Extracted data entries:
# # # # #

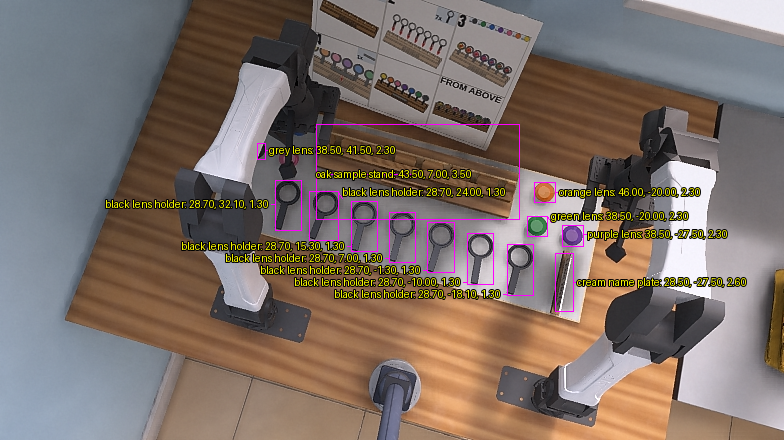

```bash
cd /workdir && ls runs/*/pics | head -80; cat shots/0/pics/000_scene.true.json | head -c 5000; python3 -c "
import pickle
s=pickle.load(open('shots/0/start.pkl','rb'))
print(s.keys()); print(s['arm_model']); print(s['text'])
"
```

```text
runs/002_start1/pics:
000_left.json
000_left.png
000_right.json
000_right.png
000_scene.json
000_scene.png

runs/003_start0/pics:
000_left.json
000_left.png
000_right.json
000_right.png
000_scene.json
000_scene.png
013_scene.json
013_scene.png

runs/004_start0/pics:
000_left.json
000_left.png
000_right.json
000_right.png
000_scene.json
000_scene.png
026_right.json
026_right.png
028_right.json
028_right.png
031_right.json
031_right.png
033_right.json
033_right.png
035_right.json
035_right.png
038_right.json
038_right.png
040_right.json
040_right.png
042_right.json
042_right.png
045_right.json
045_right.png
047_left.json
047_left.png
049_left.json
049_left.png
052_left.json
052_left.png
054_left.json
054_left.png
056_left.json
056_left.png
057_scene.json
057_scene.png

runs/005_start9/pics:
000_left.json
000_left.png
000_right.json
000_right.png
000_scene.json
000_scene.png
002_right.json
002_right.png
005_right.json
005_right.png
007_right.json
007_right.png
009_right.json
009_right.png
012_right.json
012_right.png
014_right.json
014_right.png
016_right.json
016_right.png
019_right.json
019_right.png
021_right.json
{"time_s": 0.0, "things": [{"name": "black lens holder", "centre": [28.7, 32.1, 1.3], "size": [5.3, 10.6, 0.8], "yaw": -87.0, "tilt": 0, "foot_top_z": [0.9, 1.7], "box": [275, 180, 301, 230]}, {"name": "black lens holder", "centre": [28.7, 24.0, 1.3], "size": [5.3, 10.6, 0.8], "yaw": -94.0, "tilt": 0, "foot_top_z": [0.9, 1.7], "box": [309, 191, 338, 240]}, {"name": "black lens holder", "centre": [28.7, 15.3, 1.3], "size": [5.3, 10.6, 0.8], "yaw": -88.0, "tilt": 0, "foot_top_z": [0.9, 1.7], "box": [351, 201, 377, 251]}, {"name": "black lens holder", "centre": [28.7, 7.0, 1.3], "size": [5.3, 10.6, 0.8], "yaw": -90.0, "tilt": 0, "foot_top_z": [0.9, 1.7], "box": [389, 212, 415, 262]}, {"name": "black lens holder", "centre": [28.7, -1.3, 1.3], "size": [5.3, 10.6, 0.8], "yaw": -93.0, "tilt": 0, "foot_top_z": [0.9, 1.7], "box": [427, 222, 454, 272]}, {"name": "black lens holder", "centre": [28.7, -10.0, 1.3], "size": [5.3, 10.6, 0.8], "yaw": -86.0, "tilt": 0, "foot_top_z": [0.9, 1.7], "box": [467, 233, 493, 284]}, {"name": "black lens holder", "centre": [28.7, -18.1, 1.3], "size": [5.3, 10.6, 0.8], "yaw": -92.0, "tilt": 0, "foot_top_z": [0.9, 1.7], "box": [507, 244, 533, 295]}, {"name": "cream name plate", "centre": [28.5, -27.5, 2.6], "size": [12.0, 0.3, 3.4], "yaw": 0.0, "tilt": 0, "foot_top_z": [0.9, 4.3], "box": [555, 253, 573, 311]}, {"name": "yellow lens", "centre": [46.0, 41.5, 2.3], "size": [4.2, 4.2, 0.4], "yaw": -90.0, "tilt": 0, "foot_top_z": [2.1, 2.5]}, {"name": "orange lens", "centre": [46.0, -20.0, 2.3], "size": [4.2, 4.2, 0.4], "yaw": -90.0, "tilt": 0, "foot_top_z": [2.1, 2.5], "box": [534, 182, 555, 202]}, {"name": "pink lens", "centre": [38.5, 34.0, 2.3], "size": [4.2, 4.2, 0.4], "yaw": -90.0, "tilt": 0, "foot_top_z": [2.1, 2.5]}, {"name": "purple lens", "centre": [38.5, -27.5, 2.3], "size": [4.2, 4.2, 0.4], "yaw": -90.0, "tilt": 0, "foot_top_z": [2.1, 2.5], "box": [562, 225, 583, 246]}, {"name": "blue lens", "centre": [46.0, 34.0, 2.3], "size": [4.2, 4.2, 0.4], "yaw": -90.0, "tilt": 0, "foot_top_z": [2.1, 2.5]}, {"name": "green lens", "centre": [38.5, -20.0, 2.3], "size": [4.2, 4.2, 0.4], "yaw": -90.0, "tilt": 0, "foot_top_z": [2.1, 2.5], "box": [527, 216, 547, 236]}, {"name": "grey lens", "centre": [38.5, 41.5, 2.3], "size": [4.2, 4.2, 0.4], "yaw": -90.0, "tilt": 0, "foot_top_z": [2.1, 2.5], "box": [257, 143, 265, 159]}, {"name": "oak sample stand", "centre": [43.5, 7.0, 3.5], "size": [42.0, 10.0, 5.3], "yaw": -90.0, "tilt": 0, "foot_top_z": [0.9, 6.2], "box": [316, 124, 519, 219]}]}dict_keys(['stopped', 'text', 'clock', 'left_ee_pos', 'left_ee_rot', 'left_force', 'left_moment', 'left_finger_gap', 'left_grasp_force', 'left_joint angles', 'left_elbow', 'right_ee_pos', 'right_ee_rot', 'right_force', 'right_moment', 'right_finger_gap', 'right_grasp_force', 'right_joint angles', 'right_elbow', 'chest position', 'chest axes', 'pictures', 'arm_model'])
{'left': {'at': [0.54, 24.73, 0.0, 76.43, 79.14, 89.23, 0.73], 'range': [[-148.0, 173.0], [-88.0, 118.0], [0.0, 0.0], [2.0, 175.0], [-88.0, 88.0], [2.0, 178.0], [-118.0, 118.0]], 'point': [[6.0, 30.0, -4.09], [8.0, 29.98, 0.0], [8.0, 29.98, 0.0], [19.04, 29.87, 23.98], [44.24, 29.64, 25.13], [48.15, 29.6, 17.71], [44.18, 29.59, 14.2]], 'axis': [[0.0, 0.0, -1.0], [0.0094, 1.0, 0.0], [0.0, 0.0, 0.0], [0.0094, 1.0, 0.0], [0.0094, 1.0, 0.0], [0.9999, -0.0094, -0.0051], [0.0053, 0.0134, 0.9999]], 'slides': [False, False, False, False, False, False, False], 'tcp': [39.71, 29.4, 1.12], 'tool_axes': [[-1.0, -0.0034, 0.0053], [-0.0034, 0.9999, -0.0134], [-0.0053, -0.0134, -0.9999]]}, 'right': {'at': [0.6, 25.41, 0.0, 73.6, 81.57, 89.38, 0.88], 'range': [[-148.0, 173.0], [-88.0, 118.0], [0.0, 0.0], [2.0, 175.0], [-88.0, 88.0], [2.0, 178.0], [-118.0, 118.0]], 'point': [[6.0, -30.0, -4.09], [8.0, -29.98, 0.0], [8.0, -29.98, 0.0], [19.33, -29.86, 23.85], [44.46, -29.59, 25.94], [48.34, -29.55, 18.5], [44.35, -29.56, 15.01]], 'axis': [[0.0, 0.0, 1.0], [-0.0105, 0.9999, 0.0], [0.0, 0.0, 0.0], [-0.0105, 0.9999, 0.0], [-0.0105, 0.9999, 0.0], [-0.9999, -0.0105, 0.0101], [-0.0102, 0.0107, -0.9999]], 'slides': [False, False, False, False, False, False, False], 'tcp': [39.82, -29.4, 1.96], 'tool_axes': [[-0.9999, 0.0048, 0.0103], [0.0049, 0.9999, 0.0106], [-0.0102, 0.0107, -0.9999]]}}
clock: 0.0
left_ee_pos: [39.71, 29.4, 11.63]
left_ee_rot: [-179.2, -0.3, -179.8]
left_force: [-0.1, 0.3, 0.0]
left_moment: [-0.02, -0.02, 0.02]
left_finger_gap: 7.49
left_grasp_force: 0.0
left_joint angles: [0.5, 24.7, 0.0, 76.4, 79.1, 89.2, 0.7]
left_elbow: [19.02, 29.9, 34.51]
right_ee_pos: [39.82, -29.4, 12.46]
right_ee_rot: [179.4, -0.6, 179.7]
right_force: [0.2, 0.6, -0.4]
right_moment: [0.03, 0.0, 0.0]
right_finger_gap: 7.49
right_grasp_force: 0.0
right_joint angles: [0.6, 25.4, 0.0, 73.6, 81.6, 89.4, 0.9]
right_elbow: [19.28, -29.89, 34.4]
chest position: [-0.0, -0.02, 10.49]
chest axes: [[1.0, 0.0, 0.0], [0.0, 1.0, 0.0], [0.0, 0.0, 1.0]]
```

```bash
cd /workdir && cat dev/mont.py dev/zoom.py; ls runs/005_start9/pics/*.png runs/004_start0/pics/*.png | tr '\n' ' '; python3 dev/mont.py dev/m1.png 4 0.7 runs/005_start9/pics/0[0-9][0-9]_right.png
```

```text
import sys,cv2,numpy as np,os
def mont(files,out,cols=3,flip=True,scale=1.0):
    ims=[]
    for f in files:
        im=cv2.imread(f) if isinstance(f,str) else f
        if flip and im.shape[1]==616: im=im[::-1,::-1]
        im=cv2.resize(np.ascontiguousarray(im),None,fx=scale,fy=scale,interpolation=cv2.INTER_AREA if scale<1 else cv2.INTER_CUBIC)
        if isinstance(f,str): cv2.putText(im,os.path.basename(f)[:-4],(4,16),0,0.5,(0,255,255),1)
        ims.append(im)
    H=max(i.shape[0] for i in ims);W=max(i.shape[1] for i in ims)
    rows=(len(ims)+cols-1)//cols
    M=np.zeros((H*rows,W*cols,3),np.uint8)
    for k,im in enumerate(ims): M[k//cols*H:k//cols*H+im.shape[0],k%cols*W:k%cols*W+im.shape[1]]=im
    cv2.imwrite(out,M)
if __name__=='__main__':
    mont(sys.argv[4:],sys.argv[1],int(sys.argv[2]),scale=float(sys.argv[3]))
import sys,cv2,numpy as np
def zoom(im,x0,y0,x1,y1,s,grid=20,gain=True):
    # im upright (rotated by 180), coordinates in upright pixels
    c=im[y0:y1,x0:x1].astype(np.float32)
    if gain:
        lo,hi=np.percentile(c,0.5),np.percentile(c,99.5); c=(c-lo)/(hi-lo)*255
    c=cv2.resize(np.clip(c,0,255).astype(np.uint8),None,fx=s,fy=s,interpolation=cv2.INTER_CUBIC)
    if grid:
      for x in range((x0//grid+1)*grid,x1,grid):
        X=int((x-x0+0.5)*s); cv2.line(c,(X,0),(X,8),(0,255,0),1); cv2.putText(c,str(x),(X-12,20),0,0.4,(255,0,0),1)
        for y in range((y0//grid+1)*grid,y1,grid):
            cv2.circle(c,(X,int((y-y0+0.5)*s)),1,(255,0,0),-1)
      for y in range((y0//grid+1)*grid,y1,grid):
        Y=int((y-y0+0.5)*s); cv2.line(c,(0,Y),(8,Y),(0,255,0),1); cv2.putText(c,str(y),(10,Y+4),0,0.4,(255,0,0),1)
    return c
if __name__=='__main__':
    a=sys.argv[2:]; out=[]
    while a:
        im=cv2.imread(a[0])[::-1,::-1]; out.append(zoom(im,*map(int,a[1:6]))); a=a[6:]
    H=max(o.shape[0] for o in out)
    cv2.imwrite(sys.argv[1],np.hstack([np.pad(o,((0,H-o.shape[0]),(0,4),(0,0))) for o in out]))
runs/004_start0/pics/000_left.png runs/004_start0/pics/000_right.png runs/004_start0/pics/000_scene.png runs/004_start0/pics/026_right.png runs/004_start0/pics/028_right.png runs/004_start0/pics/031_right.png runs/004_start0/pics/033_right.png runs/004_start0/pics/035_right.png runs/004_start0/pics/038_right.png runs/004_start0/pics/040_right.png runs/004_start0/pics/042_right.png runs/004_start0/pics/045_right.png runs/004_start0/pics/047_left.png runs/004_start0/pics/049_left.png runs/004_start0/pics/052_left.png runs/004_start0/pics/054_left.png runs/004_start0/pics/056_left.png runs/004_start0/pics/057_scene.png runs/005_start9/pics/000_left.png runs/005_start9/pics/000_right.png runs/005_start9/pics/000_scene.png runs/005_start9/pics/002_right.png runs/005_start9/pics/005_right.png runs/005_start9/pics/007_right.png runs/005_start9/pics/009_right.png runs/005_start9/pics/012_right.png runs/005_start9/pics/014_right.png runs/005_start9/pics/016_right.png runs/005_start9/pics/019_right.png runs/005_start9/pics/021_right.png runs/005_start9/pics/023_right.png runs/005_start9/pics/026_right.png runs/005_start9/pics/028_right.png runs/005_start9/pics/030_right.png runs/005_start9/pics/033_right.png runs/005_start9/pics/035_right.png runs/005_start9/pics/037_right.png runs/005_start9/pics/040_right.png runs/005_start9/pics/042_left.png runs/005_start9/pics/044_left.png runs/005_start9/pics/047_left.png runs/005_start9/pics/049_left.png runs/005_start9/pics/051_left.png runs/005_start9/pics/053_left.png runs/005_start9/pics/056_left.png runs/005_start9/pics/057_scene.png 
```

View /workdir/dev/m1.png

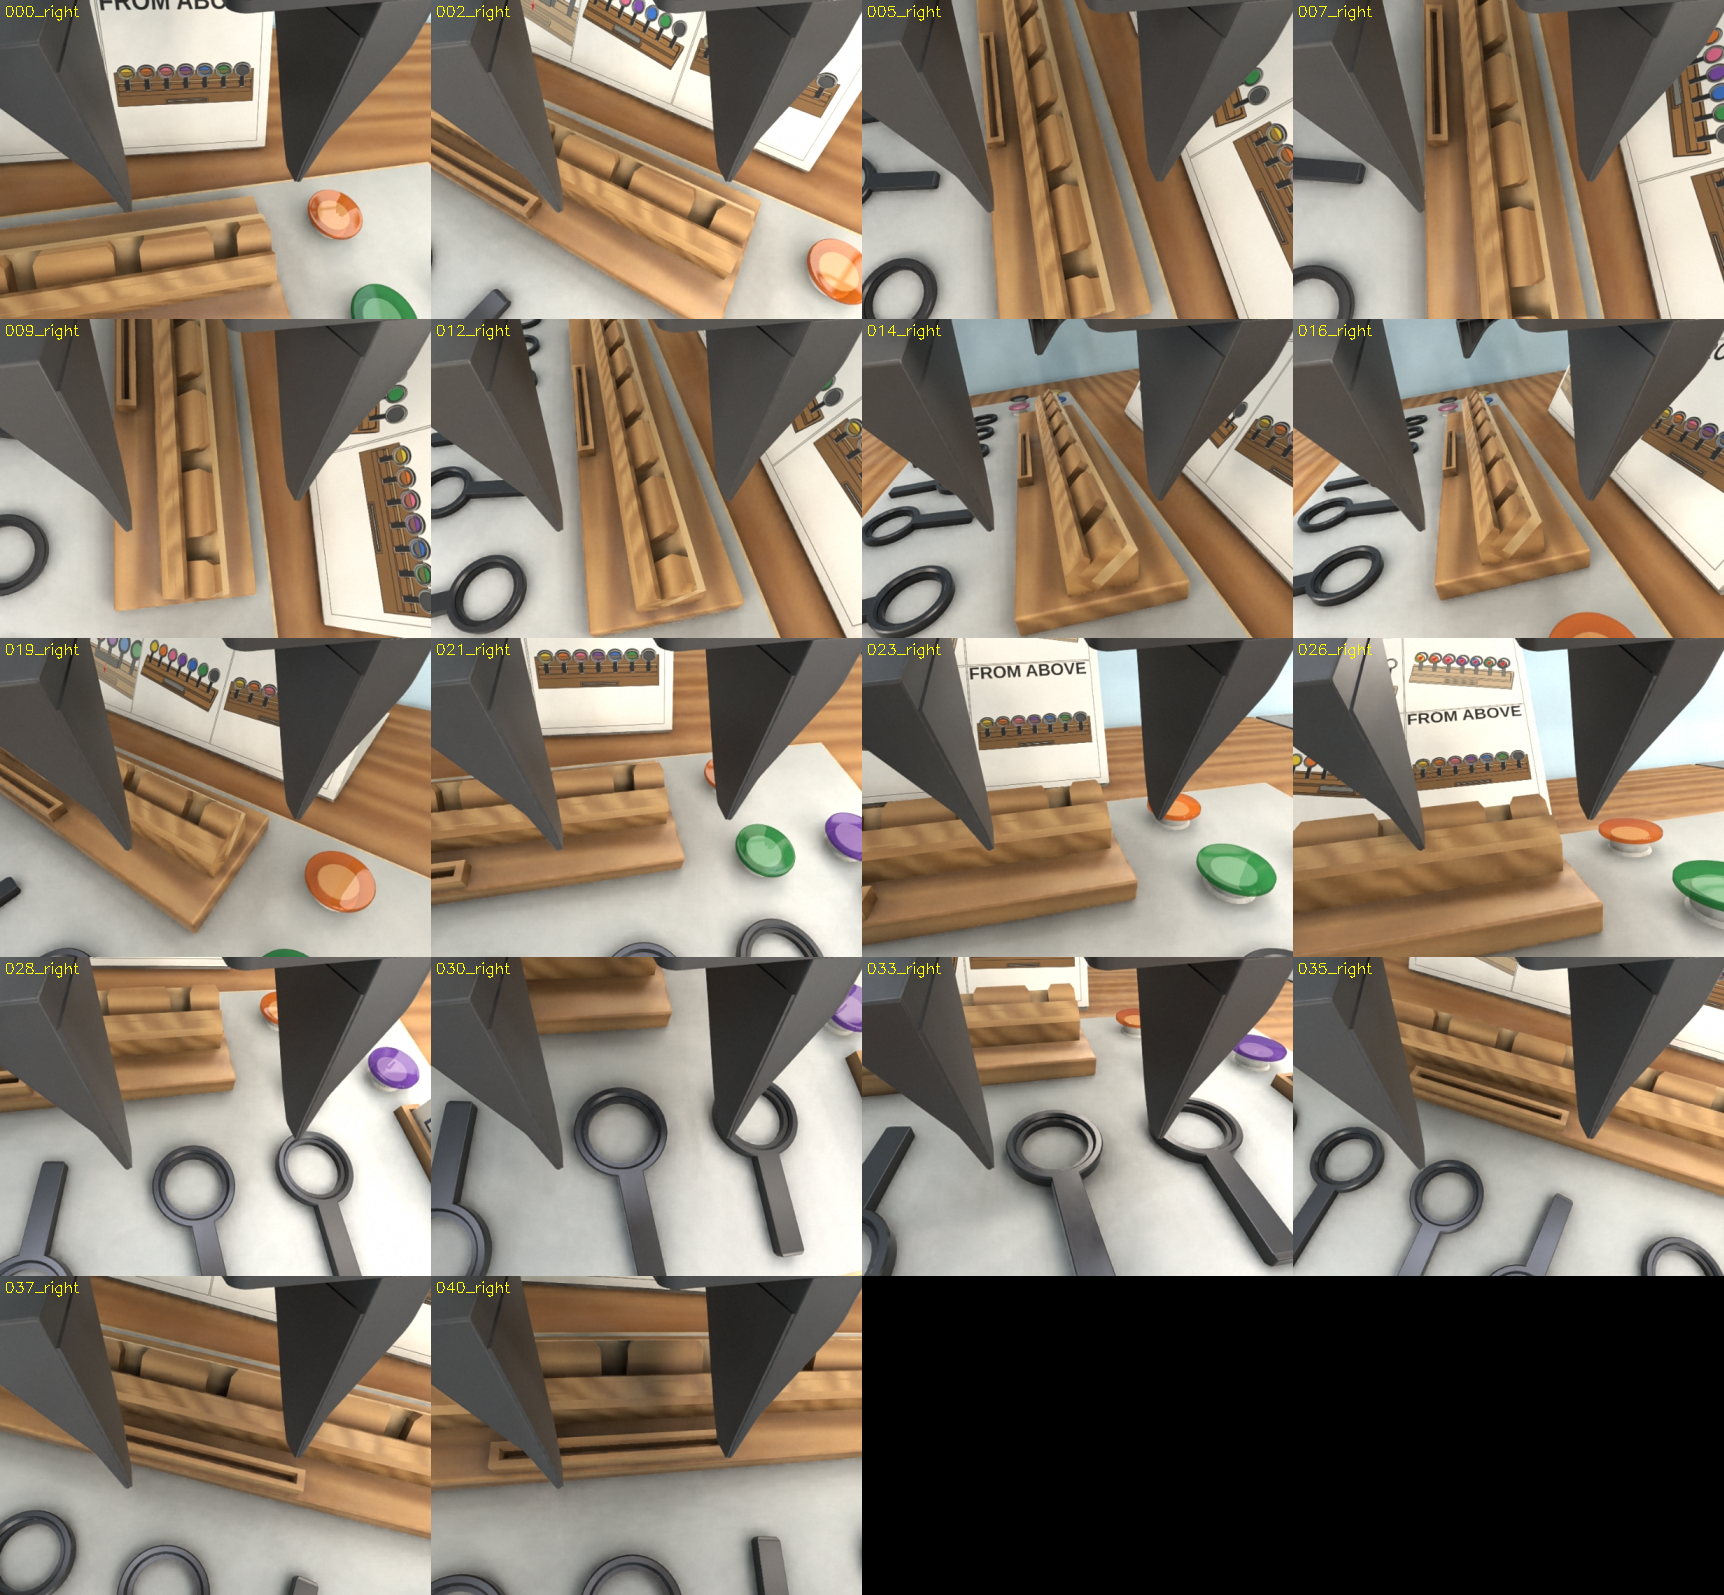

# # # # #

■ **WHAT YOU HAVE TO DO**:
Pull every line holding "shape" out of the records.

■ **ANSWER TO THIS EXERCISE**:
        if flip and im.shape[1]==616: im=im[::-1,::-1]
    H=max(i.shape[0] for i in ims);W=max(i.shape[1] for i in ims)
    for k,im in enumerate(ims): M[k//cols*H:k//cols*H+im.shape[0],k%cols*W:k%cols*W+im.shape[1]]=im
    H=max(o.shape[0] for o in out)
    cv2.imwrite(sys.argv[1],np.hstack([np.pad(o,((0,H-o.shape[0]),(0,4),(0,0))) for o in out]))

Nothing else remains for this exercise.